The Weasel Way to Win:
On the difficult side, it might be hard to come up with questions in which the proper answer is, quote, "Yes or no". (As opposed to "yes" or "no", see?)
On the easy side, since he's not obligated to answer any of our questions properly, unless he cuts out his tongue he 'can' answer any of our questions with "yes or no". Even if he chooses not to, he totally could have, so they'd count. (For example: Sheogarath answering "What is the air-speed velocity of an unladen swallow?" with "Yes or no" is a possibility, so that question would count as asking one in which he can answer that way.)
Given the latter, perhaps just asking him questions in which we're interested in the answer Sheogarath will give, regardless of its truthfulness is the best strategy. Asking him questions interesting enough that he'd consider giving us a proper answer would be key.

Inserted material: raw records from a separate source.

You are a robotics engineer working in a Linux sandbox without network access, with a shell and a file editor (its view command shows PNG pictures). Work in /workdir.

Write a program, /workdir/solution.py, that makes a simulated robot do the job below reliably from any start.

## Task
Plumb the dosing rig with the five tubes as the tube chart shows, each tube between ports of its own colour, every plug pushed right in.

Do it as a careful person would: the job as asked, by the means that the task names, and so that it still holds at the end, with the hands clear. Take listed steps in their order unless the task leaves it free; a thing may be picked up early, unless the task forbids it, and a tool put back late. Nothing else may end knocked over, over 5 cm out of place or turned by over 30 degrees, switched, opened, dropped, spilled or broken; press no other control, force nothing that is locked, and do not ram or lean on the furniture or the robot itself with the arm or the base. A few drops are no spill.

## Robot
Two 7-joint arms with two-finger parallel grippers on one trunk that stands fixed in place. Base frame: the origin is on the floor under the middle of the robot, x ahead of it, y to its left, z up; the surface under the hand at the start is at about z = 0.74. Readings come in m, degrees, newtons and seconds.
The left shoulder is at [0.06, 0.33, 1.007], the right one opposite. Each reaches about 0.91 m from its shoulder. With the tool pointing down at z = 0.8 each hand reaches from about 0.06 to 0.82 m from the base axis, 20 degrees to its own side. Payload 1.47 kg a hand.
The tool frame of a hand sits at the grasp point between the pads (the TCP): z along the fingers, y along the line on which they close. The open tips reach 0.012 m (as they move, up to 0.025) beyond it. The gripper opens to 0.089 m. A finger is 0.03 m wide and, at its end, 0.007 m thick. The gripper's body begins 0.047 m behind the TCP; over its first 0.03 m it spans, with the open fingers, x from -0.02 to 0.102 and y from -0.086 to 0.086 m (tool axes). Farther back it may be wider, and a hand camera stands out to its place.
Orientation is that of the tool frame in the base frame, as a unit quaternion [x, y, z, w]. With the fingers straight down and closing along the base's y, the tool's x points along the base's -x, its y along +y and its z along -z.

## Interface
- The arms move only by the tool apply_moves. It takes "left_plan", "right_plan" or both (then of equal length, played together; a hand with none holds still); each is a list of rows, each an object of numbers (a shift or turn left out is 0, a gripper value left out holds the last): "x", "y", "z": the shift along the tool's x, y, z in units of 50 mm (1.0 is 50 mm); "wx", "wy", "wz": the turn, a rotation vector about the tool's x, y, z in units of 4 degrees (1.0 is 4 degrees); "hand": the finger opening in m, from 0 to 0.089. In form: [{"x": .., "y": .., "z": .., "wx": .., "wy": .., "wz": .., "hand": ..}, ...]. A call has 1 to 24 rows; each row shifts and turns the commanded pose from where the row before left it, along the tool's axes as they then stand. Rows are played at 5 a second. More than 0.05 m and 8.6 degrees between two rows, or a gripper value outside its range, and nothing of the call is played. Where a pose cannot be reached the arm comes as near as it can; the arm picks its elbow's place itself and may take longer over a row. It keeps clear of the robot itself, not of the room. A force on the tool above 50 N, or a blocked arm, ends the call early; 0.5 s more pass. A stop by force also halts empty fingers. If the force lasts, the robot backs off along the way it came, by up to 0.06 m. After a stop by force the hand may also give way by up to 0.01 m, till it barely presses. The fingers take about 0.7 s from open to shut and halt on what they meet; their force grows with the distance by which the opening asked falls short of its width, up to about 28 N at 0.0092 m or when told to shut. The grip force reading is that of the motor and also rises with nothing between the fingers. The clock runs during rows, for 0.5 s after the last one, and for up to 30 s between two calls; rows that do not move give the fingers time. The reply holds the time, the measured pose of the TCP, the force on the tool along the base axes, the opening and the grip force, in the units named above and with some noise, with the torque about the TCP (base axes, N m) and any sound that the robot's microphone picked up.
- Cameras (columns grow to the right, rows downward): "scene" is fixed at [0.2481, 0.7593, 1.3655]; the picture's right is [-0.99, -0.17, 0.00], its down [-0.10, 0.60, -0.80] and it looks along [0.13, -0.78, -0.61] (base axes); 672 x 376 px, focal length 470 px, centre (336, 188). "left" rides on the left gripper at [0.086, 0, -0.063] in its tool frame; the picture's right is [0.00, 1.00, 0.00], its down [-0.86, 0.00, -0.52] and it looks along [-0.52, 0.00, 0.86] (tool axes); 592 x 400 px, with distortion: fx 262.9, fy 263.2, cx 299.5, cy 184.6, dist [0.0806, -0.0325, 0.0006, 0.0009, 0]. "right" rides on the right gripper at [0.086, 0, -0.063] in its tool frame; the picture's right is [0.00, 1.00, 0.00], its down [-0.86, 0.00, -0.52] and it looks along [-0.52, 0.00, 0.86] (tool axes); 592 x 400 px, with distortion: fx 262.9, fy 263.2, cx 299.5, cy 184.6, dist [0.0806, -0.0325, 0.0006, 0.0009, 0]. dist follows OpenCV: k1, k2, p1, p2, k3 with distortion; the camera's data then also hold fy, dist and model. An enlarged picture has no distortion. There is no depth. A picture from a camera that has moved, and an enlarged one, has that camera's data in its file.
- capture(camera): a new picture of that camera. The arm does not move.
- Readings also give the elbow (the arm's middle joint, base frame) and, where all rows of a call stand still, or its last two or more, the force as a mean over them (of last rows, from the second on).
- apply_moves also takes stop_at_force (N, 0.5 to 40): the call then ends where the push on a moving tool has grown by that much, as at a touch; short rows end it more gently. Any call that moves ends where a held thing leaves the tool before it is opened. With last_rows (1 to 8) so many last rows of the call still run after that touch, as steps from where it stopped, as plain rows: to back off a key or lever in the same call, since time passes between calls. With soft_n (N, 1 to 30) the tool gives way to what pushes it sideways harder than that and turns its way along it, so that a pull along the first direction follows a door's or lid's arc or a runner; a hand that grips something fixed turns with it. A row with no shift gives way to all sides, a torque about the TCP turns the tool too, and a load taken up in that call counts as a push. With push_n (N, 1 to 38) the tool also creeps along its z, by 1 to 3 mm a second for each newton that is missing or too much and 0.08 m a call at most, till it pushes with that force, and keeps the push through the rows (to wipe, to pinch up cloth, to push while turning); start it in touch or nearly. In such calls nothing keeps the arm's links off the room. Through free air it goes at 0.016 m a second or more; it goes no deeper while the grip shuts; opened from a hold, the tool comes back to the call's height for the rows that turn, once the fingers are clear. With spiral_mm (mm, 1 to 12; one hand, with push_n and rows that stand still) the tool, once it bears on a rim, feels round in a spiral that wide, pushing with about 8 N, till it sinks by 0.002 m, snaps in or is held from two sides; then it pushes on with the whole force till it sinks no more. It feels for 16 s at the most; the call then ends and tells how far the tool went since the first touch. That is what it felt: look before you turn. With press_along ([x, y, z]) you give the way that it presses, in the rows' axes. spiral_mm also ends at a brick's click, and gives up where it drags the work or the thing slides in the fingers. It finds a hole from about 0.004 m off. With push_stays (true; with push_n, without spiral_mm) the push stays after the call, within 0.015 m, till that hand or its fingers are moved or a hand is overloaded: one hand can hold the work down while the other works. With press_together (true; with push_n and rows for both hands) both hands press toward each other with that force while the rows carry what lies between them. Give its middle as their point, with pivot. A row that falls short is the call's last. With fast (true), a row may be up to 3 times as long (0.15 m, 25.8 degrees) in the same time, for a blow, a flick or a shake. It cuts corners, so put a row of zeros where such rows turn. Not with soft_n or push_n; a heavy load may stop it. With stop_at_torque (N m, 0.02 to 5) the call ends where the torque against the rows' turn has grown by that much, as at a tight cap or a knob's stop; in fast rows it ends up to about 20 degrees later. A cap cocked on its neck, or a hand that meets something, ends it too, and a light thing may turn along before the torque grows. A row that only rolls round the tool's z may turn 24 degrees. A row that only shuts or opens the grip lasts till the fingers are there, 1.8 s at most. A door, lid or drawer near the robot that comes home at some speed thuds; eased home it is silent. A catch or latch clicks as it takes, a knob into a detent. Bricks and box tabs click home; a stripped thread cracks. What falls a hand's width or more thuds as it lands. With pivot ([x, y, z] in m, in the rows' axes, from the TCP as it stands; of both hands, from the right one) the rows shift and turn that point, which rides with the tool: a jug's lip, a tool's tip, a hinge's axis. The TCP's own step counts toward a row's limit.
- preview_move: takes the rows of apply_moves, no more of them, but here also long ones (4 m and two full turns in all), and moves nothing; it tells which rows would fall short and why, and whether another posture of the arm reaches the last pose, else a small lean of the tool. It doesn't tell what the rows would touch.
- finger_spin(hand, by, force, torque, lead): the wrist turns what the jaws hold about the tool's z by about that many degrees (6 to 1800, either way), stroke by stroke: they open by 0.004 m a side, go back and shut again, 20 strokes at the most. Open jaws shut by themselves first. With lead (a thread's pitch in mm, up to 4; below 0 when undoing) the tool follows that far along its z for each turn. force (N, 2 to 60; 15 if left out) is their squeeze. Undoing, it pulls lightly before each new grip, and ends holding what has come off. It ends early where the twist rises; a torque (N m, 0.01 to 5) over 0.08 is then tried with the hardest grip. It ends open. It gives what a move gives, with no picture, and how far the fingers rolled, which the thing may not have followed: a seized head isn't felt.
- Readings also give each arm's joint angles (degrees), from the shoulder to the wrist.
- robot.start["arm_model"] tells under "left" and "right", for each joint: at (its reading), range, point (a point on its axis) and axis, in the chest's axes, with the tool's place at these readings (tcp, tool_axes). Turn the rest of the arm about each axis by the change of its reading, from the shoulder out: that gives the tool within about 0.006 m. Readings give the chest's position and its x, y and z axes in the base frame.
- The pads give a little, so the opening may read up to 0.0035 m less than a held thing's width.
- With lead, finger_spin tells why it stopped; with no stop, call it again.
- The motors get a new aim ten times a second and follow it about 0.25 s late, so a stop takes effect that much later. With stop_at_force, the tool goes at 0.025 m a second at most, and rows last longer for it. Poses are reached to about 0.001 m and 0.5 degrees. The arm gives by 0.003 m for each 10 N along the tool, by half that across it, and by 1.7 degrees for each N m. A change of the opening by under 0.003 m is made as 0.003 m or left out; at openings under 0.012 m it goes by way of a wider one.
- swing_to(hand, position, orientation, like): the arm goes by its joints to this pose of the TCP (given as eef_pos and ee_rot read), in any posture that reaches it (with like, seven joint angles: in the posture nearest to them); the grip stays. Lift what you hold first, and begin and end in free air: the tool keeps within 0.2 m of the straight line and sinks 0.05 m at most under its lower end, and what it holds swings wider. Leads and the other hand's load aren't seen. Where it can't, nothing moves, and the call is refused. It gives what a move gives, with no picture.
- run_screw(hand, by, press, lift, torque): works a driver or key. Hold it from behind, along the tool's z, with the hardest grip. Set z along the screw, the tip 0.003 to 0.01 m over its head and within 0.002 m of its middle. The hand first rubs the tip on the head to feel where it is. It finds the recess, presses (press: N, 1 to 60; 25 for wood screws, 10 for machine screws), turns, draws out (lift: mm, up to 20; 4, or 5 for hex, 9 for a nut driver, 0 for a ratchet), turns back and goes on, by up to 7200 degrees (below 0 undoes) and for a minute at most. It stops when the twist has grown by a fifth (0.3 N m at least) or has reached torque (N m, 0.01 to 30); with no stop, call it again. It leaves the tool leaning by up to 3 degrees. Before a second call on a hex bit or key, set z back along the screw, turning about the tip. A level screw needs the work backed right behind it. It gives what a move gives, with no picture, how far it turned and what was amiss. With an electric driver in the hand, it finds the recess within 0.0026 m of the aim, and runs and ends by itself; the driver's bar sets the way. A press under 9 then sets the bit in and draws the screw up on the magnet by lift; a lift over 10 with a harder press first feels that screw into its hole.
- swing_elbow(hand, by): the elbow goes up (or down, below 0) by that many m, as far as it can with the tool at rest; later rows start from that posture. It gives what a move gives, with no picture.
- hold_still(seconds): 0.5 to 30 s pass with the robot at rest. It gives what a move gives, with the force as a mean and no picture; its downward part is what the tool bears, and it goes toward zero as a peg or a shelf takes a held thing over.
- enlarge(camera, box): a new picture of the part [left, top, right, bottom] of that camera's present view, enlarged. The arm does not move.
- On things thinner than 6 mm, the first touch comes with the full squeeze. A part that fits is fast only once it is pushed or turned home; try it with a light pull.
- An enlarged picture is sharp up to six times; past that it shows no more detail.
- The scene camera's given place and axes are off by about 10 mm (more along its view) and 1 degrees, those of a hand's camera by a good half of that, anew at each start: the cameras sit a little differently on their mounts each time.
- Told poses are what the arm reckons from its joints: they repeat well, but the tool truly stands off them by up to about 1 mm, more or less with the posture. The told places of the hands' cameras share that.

The Non-Weasel Way to Win:
Of course, for those not interested in that kind of rules-lawyering, who want to treat this merely as a game in which we win if we ask Sheogarath five consecutive yes/no questions three times:
-Note each round is five questions. Asking him two non-binary questions, then five consecutive binary questions, then three non-binary seems like it either results in two rounds won for Sheogarath (in that round one only had three binary questions and round two had two binary questions) or one round for Sheogarath and one for Michael. (in that round one ended without Michael finishing a string of five binary questions, but he automatically wins in the middle of round two because Sheogarath never said you could only win a round at the end.)
-Note we can tie with Sheogarath by winning two of the four rounds. If we do, neither player wins. No castling for Sheo, no 'satisfaction for a job well done' for us. We may actually want to actively try to tie, if we assume 'satisfaction' is somehow related to 'resting in peace'.
-Note that we aren't limited to yes/no questions - we just need to ask enough to win/tie, probably in the right grouping. That means we can safely ask him five or ten (depending on the desired outcome) non-yes/no questions if we're curious about the answers he might give.